From the KEGG analysis, we found that the expression of 23 unigenes encoding 11 enzymes in the starch and sucrose metabolisms differed between ER and FER. These enzymes include sucrose synthase (EC2.4.1.13), sucrose-phosphate synthase (EC2.4.1.14), bata-amylase EC3.2.1.2, endoglucanase (EC3.2.1.4), bata-glucosidase (EC3.2.1.21), glucan endo-1, 3-beta-glucosidase (EC3.2.1.39), glucose-6-phosphate isomerase (EC5.3.1.9), phosphoglucomutase (EC5.4.2.2), UTP-glucose-1-phosphate uridylyltransferase (EC2.7.7.9), trehalose phosphatase (EC3.1.3.12) and trehalase (EC3.2.1.28) (Fig. 8). Most of these enzyme-encoding unigenes were up-regulated in FER, which suggests that multiple pathways for free D-glucose production might be enhanced in FER. In addition, other sugar producing processes such as sucrose-6P, maltose and dextrin might also be enhanced in FER. The increase in these sugar precursors could be important in providing building materials for the secondary cell wall biogenesis in ramie.

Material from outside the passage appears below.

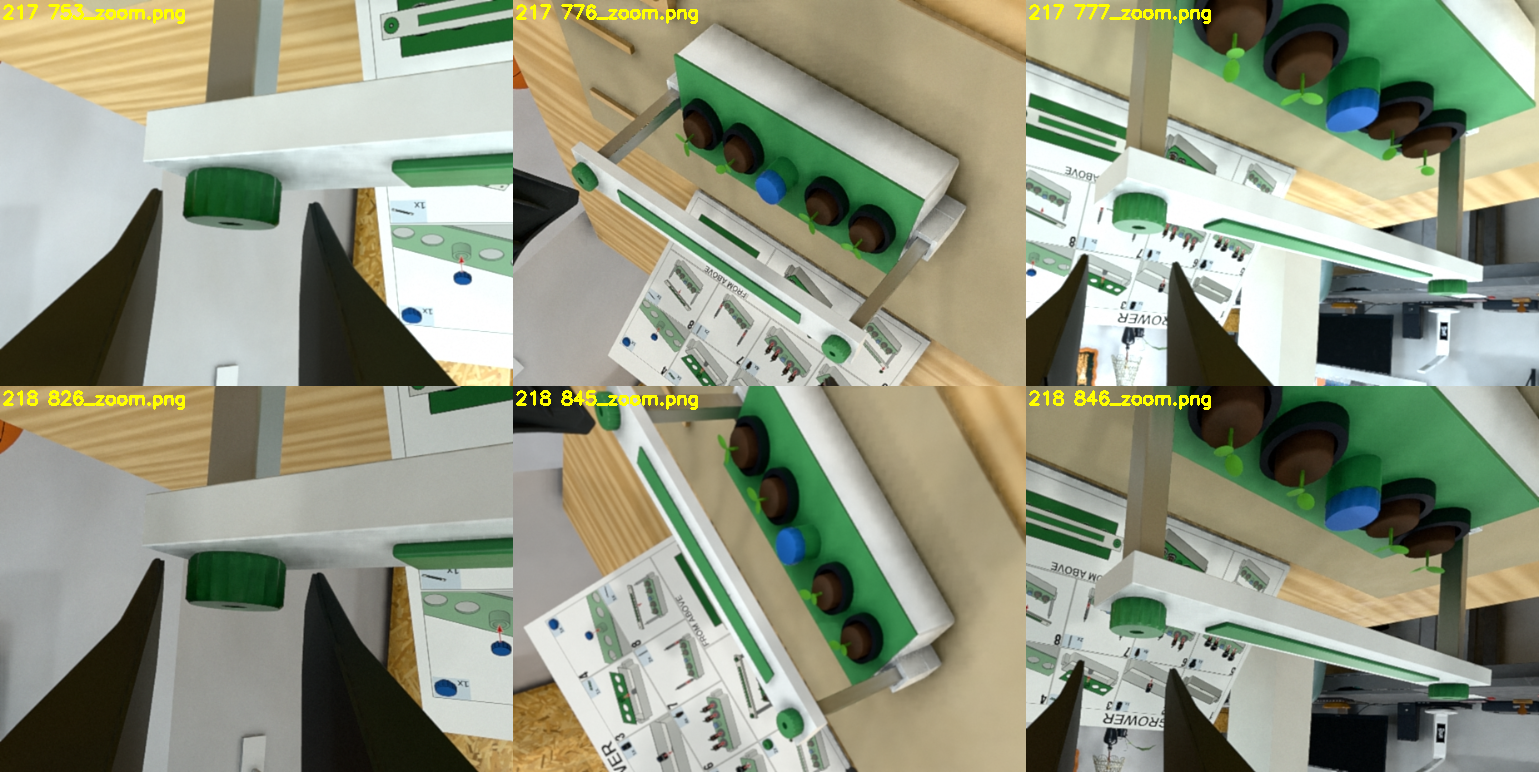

More lignin accumulation in FER was observed by the staining with safranin dye (Fig. 1D-d), and KEGG analysis identified the up-regulation of enzymes responsible for phenylpropanoid biosynthesis in this region (Fig.7 and 9). In the pheylpropanoid biosynthesis pathway (KO00940), 16 up-regulated unigenes encode enzymes including peroxidase (EC1.11.1.7), trans-cinnamate 4-monooxygenase (EC1.14.13.11), anthranilate N-methyltransferase (EC2.1.1.68), flavonoid 3',5'-methyltransferase (EC2.1.1.104), beta-glucosidase (EC3.2.1.21), caffeylshikimate esterase and vinorine synthase, some of which were among the DEGs contributing to secondary cell wall synthesis (Fig. 9 and Tab. S7). Most enzyme-encoding genes involved in the biosynthesis of lignin were up-regulated in FER, and up-regulation of several PMEs in FER was also identified (Tab. S7).
Interestingly, in the diterpenoid biosynthesis pathway, unigenes encoding enzymes such as Ent-kaurenoic acid oxidase 2 (EC1.14.13.79) and gibberellins 20 oxidase (EC1.14.11.12) for converting the precursors to active GA isoforms were up-regulated, while the transcript level of the enzyme gibberellins 2-beta-dioxygenese 8 (EC1.14.11.13) for inactivation of GAs was decreased in FER (Fig.10A). These results suggest that a higher accumulation of active GAs in FER than in ER. We subsequently determined 10 types of GA molecules, including GA 1, 3, 4, 7, 9, 15, 19, 20, 24 and 53, in TB, ER and FER samples by LC-MS-MS. All the GAs but GA4 were detected in ramie samples. The active form GA7 had a very low concentration, while GA1 was the most abundant active GA. GA9 was the most abundant precursor. Our results showed that FER samples had the most abundant GA precursors and active GA molecules, while the TB samples had lowest contents of GAs (Fig.10B).